Yeah, I am going to bring up 1997. Outside of about the 1000 real Marlins fans and Cleveland, that World Series was considered one of the worst of the last 25 years. It was a World Series that came down to who would fuck up last. I think we know who did. That was also a World Series where the Tribe ran out a starting rotation of: Charles Nagy, Jaret Wright, Chad Ogea, and Orel Hershiser (washed up by that point). Now please- tell me that wasn't one of the shittiest rotations EVER for a World Series team. Tell me that Chad Ogea wouldn't have been one of the worst World Series MVPs in baseball history. That team got incredibly lucky- the only series they definitely won was the Yankees series, when Sandy handed Mo his ass on a platter. The Os series? The Os just as much flushed that ALCS down the toilet as the Tribe outplayed them. Lenny Webster's complete brainfart? One. Armando Benitez showing Jose Mesa how its' done, costing the Os two of the 4 games? Two. Robbie Alomar showing a tween LBJ how to loaf through a playoff series and act like you had just been 'spoiling' the fans before that? Three. The Os pissed that series away.
Yes, I remember that playoff run very well- it was fun to watch because up until the 9th of game 7, the Tribe was winning. But it wasn't great baseball, it was fluke after fluke after fluke. Again, fans fondly remember that year- which is bullshit, b/c up until the middle of August, that was also arguably the most disappointing regular season team of the 90s AND it was the team coming off of losing Albert Belle. That was a decidedly mediocre team that got to the playoffs b/c the Central at that time was putrid. It was a fluke run, much like the Rockies of 2007.
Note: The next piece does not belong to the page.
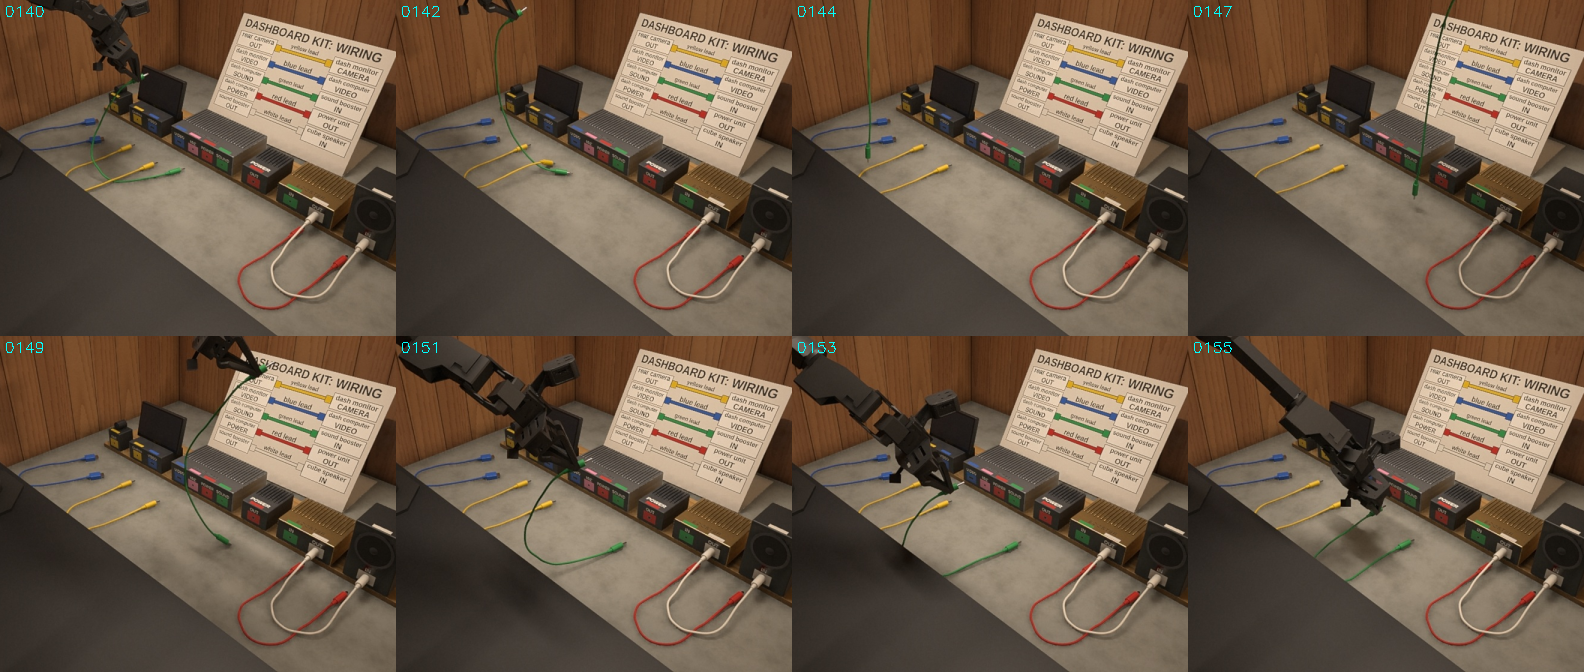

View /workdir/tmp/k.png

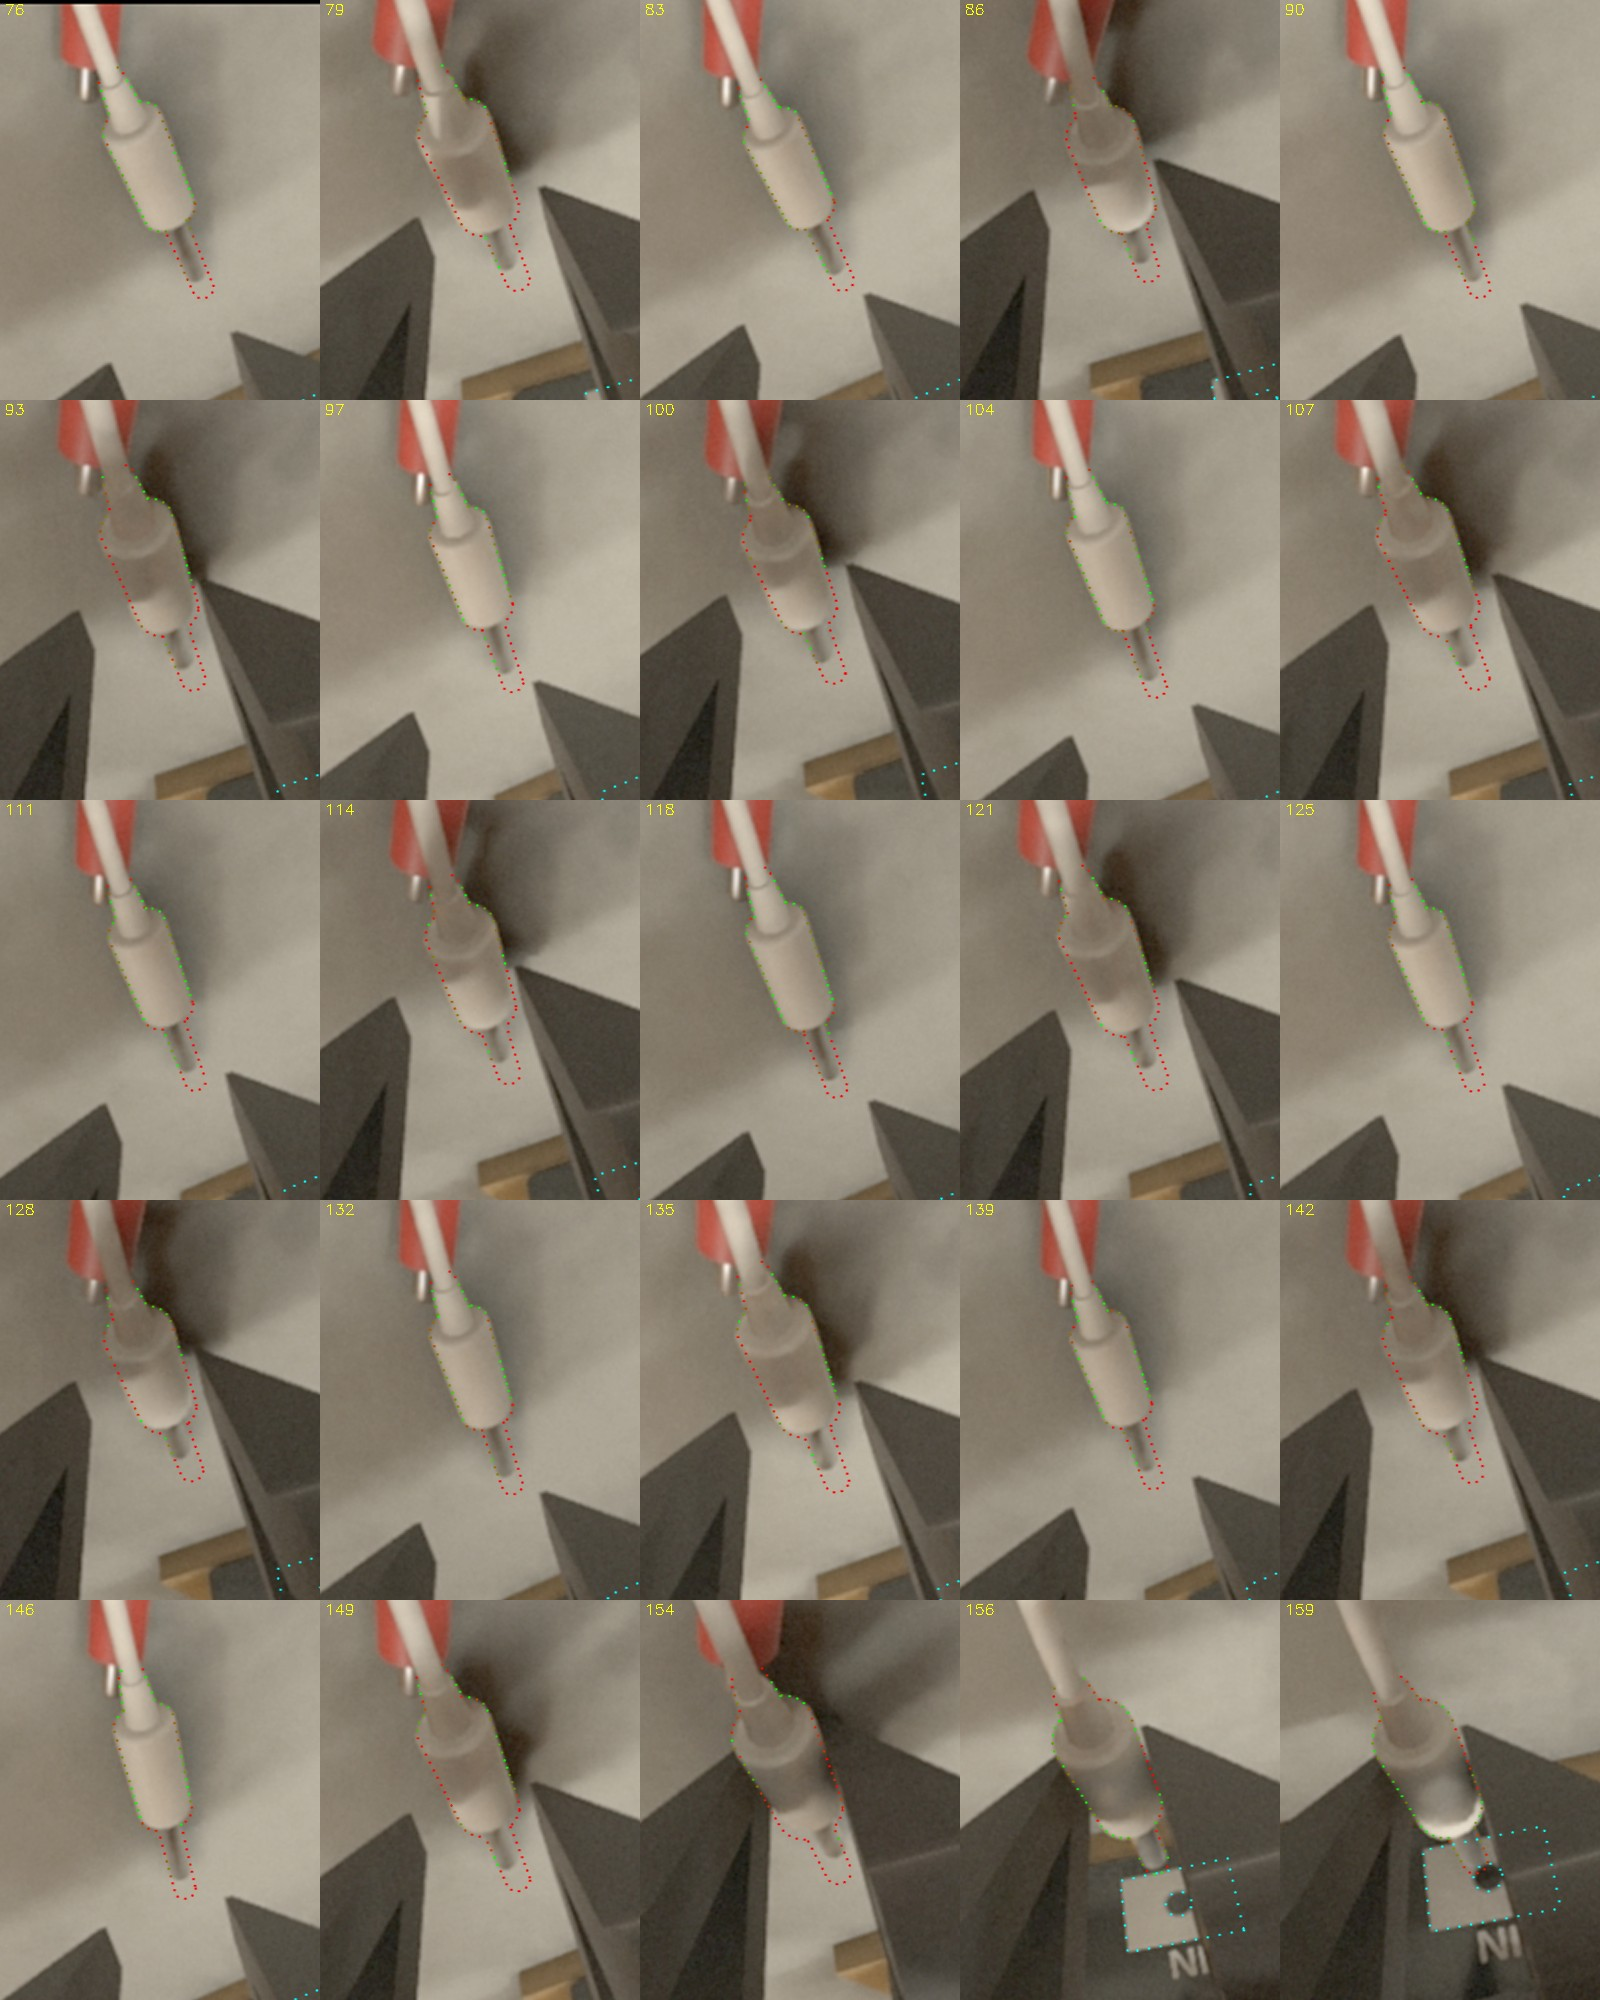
And '95? While that team was an offensive juggernaut, that team had no shot in shit against the Braves' rotation and fans knew it at the time. Greg Maddux, John Smoltz, Tom Glavine... those 3 looked like future HOFers even then. The Tribe's answer? 46 year old Dennis Martinez, 43 year old Orel Hershiser, Charles Nagy (I love Charles but he wasn't even as good as Jake Westbrook), Ken Hill (who the Cards dumped; he was having a bad year when the Tribe snagged him for what they thought was a pittance), and Chad Ogea. Maddux, Glavine, and Smoltz dominated that lineup, and the Braves rolled to their only World Series victory of the 90s.
The Indians were a dominant top 3 team in baseball for 2 years: 1995 and 1996. Once Belle left, it ended. From there on out, they were the team that loafed through the regular season and made the playoffs b/c the Central was a disaster. Hart never assembled anything other than a passable starting rotation, and the Indians were an 88-91 win team after that. A paper tiger; a team that could stuff the stat sheet offensively but never was near having the pitching to do anything come playoff time. The lone exeption was 1999, when they got bounced in the Division Series. By the pitcher Hart failed to acquire, Pedro Martinez. While the team's ace and other young stud imploded, the guys Hart wouldn't trade to get Pedro (Bartolo Colon, Jaret Wright). And yet Grover was the one shown the door.
And what gets my craw is that Cleveland fan knew this stuff back then. This isn't revisionist history, I remember people saying all this stuff back then. But now? All people remember is that the offensive guys left, and the team didn't win after that. The same fans who dread the Cavs going onto the Treadmill of Mediocrity' happily recall the Tribe teams that were just good enough to make the playoffs but would get owned once they faced the better rotations. I fondly remember those years and it was great to grow up during that time- but let's not, in our nostalgia for the past, mythologize those teams into something they weren't. And that was a true perennial title contender.